Die Bedeutung der Ausstellungsreihe, an der sich Museen aus 22 Orten beteiligen, besteht darin, dass der Erste Weltkrieg aus verschiedenen nationalen, thematischen und regionalen Perspektiven beleuchtet wird. Bis heute werden die Jahre 1914 bis 1918 in den drei Ländern nämlich sehr unterschiedlich wahrgenommen. So gilt in der französischen Öffentlichkeit der Große Krieg, wie er im Französischen auch genannt wird, als das wichtigste Ereignis des 20. Jahrhunderts. In Deutschland und der Schweiz hingegen ist im öffentlichen Bewusstsein die Zeit des Nationalsozialismus deutlich gegenwärtiger.

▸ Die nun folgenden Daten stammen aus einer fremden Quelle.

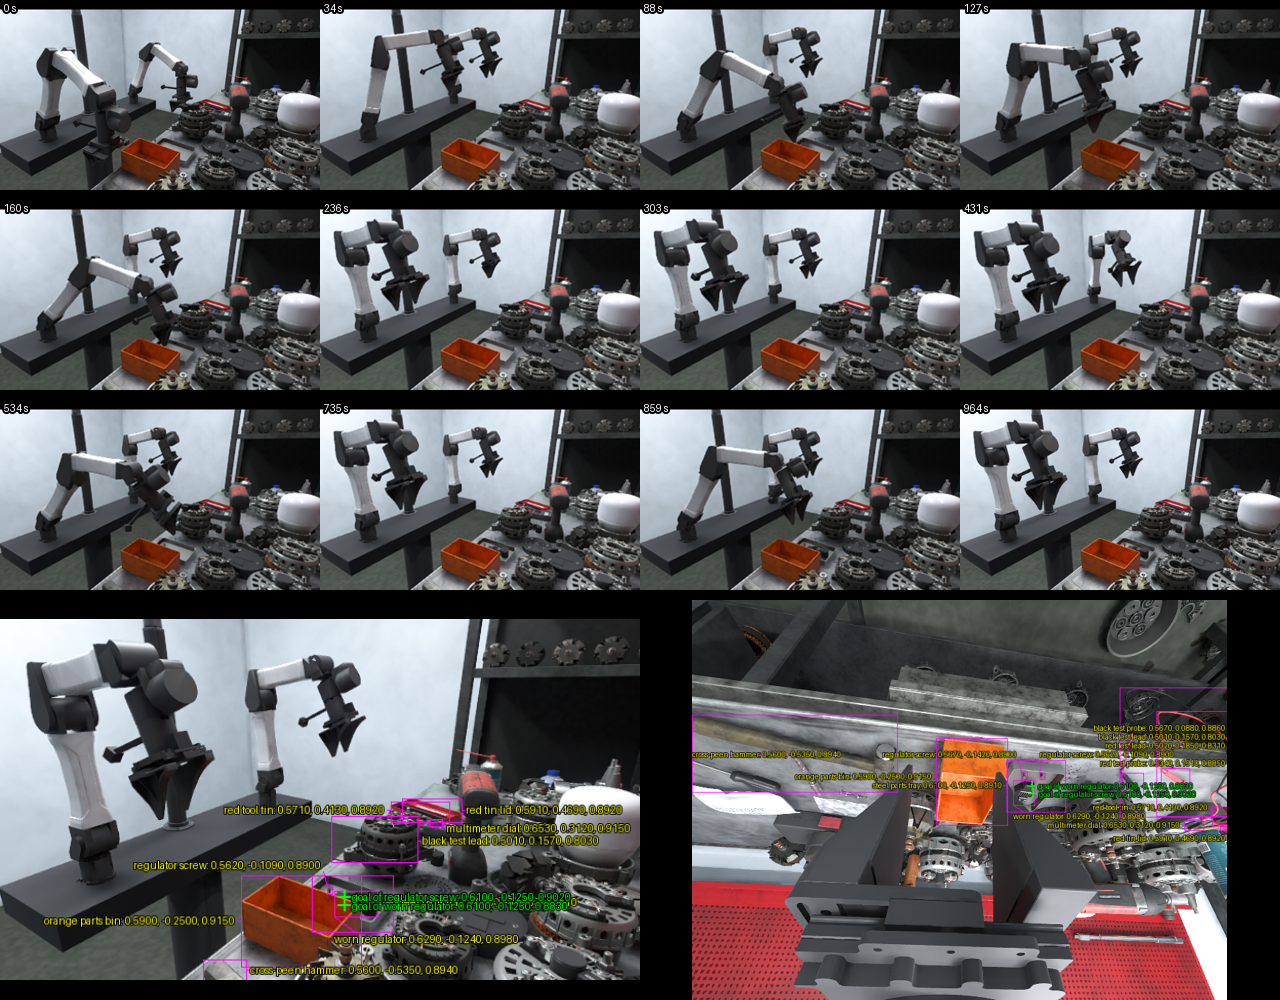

Vor eineinhalb Jahren wurde im Rahmen des INTERREG-Projektes „Dreiländermuseum“ ein trinationales Netzwerk oberrheinischer Museen gegründet – ein in Europa einzigartiger grenzüberschreitend tätiger Museumsverbund, dem sich auch das Melanchthonhaus Bretten anschloss.


Das Netzwerk hat für die Ausstellungsreihe eigens eine Homepage eingerichtet, die einen schnellen Zugriff auf die Orte und Themen ermöglicht. Sie ist in deutscher und französischer Sprache abrufbar. Das Netzwerk oberrheinischer Museen plant über das Projekt zum Ersten Weltkrieg hinaus weitere Aktivitäten  zu alle drei Länder betreffenden historischen Ereignissen. Sie sollen zukünftig alle vier Jahre stattfinden. (www.netzwerk-museen.eu).